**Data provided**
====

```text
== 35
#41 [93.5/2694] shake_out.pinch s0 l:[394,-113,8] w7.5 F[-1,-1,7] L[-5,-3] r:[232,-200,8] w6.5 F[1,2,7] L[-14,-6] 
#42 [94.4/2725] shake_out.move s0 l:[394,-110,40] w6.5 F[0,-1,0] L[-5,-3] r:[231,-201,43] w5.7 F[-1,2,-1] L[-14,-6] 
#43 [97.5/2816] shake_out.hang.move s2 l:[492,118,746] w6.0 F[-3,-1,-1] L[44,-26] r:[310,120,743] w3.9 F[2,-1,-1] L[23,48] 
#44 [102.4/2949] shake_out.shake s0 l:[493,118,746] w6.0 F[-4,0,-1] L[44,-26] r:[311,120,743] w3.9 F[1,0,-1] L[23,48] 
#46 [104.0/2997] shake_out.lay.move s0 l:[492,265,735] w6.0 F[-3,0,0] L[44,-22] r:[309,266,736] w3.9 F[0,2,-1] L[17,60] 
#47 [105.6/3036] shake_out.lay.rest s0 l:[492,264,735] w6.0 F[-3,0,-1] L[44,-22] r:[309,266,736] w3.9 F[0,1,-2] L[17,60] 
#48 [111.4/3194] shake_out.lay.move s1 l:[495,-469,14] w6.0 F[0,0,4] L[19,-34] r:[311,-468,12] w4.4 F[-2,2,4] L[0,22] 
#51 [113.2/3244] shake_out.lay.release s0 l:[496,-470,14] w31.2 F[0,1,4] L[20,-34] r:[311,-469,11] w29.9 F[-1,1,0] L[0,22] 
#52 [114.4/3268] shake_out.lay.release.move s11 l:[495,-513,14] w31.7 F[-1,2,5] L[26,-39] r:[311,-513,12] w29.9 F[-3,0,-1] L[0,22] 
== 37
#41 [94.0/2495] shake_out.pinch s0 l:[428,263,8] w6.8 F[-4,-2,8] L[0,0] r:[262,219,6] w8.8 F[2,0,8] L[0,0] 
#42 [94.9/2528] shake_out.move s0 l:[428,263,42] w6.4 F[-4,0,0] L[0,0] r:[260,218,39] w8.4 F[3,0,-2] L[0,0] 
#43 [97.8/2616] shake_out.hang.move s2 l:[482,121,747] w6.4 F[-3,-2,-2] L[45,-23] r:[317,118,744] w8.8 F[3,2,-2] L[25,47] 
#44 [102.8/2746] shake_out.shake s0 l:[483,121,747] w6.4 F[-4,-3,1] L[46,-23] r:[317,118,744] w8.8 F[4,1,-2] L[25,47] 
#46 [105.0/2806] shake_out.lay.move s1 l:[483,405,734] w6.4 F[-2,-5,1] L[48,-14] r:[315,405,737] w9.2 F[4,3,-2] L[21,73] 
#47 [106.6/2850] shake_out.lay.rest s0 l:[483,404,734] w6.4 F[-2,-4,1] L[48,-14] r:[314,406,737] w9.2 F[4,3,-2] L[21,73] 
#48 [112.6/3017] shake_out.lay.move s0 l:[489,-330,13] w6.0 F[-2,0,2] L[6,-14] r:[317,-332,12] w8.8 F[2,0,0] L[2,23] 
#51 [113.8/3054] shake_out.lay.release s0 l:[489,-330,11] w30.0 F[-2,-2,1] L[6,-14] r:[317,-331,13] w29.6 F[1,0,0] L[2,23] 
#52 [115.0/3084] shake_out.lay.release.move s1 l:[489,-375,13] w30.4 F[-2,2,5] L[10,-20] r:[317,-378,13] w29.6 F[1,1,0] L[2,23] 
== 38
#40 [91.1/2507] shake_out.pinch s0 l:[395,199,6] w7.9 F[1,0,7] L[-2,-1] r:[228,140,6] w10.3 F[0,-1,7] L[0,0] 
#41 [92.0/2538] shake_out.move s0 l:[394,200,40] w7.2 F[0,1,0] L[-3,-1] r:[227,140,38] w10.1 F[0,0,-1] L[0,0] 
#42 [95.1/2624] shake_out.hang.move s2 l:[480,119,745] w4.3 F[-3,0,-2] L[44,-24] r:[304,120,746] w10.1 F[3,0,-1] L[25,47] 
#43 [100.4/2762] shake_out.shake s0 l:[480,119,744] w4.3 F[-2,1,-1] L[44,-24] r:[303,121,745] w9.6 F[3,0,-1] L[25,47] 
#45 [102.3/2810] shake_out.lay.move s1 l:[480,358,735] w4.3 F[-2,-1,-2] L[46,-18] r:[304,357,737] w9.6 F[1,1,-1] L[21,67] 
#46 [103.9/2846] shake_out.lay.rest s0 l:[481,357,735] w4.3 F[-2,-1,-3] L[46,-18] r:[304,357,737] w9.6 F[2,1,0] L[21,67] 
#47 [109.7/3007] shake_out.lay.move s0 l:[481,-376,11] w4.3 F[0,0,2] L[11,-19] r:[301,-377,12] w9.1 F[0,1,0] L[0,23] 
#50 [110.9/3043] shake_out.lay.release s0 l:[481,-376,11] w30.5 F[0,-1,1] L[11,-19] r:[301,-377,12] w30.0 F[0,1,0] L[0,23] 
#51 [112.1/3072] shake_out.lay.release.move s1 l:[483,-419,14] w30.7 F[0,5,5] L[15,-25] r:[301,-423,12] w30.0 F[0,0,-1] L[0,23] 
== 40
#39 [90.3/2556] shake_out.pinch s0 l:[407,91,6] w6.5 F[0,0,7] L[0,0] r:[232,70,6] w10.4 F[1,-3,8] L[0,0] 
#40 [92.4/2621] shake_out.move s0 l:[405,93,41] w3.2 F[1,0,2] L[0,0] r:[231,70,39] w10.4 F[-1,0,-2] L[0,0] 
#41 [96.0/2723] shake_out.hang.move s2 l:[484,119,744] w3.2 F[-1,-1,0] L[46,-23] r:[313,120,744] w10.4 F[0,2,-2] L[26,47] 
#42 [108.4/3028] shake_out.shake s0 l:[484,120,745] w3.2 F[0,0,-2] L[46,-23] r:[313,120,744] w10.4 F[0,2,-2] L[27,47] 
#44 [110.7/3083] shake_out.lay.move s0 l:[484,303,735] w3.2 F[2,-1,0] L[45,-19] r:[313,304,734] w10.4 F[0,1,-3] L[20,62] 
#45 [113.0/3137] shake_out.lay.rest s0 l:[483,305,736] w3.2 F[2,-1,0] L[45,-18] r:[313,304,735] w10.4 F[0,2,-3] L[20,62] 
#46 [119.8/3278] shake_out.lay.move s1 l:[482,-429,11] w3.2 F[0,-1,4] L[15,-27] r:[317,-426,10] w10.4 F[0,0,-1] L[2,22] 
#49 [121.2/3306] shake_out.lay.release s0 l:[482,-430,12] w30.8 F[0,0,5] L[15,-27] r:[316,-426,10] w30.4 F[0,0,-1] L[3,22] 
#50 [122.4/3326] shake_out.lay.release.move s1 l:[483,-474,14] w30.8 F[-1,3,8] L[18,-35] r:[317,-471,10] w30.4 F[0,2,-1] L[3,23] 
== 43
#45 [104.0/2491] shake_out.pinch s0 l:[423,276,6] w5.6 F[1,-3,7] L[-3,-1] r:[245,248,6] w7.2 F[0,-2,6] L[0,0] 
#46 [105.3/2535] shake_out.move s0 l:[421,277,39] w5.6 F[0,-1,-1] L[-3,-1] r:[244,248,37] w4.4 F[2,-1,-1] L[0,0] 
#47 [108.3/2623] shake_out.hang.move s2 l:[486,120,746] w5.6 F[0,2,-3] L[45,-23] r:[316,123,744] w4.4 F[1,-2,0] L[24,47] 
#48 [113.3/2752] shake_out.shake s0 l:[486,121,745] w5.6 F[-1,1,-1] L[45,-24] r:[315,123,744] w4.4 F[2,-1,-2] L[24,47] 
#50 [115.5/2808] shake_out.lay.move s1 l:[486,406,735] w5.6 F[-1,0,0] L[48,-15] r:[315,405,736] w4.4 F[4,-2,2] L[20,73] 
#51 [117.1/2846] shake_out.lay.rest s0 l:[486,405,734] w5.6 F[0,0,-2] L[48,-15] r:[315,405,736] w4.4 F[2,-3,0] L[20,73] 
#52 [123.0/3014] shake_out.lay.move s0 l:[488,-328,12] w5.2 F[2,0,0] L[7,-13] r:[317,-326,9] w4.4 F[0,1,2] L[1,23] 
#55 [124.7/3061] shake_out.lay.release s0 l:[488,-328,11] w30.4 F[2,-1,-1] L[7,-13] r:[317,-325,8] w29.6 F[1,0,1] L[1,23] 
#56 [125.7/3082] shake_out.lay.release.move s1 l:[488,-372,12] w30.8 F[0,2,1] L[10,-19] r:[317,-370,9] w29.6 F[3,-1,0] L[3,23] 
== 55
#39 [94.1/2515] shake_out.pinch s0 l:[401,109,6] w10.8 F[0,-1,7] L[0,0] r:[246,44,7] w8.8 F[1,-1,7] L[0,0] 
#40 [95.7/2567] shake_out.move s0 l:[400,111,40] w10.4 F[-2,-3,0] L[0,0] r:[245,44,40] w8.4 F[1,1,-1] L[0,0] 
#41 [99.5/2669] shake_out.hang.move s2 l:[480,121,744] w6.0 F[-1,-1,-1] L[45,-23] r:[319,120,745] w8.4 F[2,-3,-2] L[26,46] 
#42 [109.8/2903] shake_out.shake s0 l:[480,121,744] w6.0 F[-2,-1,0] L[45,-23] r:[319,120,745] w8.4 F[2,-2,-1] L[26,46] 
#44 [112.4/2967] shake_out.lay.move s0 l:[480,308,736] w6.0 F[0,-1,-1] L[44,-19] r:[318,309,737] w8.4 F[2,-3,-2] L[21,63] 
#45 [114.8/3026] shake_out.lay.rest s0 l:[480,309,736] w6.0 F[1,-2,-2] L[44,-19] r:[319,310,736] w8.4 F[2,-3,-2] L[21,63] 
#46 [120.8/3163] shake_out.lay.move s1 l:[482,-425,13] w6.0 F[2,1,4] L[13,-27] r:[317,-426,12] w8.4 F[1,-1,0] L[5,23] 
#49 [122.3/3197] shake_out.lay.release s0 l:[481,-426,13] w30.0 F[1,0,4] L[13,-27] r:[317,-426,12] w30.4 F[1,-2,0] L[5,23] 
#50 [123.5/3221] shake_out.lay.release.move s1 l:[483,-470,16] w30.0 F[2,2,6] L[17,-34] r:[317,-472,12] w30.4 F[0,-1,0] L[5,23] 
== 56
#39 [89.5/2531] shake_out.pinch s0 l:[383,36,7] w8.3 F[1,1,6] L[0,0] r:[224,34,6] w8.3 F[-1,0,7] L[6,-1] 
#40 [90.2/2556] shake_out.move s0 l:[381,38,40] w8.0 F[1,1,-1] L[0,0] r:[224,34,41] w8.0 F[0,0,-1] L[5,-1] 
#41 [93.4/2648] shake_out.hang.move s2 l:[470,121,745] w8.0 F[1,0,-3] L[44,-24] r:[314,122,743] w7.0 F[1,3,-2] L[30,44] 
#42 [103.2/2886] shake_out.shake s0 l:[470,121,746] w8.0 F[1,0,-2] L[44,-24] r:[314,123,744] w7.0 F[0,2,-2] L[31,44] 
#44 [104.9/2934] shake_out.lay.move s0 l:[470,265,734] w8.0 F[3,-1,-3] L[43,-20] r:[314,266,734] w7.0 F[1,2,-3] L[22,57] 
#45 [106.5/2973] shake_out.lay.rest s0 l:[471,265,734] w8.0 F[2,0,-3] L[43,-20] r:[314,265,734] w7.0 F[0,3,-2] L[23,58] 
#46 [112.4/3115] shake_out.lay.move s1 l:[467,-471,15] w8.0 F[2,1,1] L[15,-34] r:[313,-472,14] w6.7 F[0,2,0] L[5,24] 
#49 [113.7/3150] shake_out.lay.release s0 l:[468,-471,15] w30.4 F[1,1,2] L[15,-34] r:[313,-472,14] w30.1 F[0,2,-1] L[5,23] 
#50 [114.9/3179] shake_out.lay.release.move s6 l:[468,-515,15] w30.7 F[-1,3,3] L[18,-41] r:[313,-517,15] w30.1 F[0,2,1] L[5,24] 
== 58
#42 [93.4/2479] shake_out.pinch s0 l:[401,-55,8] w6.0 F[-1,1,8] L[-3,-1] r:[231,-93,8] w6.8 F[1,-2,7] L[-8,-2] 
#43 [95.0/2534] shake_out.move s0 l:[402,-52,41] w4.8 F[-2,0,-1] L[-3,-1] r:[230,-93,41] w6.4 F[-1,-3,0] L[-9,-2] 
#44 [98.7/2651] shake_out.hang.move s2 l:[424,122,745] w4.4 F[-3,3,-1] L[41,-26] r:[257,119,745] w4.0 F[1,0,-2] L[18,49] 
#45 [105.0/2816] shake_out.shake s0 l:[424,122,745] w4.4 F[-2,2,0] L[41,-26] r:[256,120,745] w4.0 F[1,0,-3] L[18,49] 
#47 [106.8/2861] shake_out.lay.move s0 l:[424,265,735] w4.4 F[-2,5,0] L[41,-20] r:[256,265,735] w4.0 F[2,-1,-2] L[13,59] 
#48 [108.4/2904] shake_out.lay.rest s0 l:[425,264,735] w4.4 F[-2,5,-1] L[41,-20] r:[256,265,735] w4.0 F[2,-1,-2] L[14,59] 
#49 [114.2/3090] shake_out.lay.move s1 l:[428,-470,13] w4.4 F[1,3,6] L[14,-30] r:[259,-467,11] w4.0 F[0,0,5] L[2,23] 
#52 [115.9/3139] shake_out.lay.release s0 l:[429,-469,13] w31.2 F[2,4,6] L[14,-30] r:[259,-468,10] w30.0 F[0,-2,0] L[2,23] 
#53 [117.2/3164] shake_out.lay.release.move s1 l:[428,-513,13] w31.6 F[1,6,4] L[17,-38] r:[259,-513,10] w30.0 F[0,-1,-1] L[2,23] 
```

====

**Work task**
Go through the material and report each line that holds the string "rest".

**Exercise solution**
#47 [105.6/3036] shake_out.lay.rest s0 l:[492,264,735] w6.0 F[-3,0,-1] L[44,-22] r:[309,266,736] w3.9 F[0,1,-2] L[17,60] 
#47 [106.6/2850] shake_out.lay.rest s0 l:[483,404,734] w6.4 F[-2,-4,1] L[48,-14] r:[314,406,737] w9.2 F[4,3,-2] L[21,73] 
#46 [103.9/2846] shake_out.lay.rest s0 l:[481,357,735] w4.3 F[-2,-1,-3] L[46,-18] r:[304,357,737] w9.6 F[2,1,0] L[21,67] 
#45 [113.0/3137] shake_out.lay.rest s0 l:[483,305,736] w3.2 F[2,-1,0] L[45,-18] r:[313,304,735] w10.4 F[0,2,-3] L[20,62] 
#51 [117.1/2846] shake_out.lay.rest s0 l:[486,405,734] w5.6 F[0,0,-2] L[48,-15] r:[315,405,736] w4.4 F[2,-3,0] L[20,73] 
#45 [114.8/3026] shake_out.lay.rest s0 l:[480,309,736] w6.0 F[1,-2,-2] L[44,-19] r:[319,310,736] w8.4 F[2,-3,-2] L[21,63] 
#45 [106.5/2973] shake_out.lay.rest s0 l:[471,265,734] w8.0 F[2,0,-3] L[43,-20] r:[314,265,734] w7.0 F[0,3,-2] L[23,58] 
#48 [108.4/2904] shake_out.lay.rest s0 l:[425,264,735] w4.4 F[-2,5,-1] L[41,-20] r:[256,265,735] w4.0 F[2,-1,-2] L[14,59] 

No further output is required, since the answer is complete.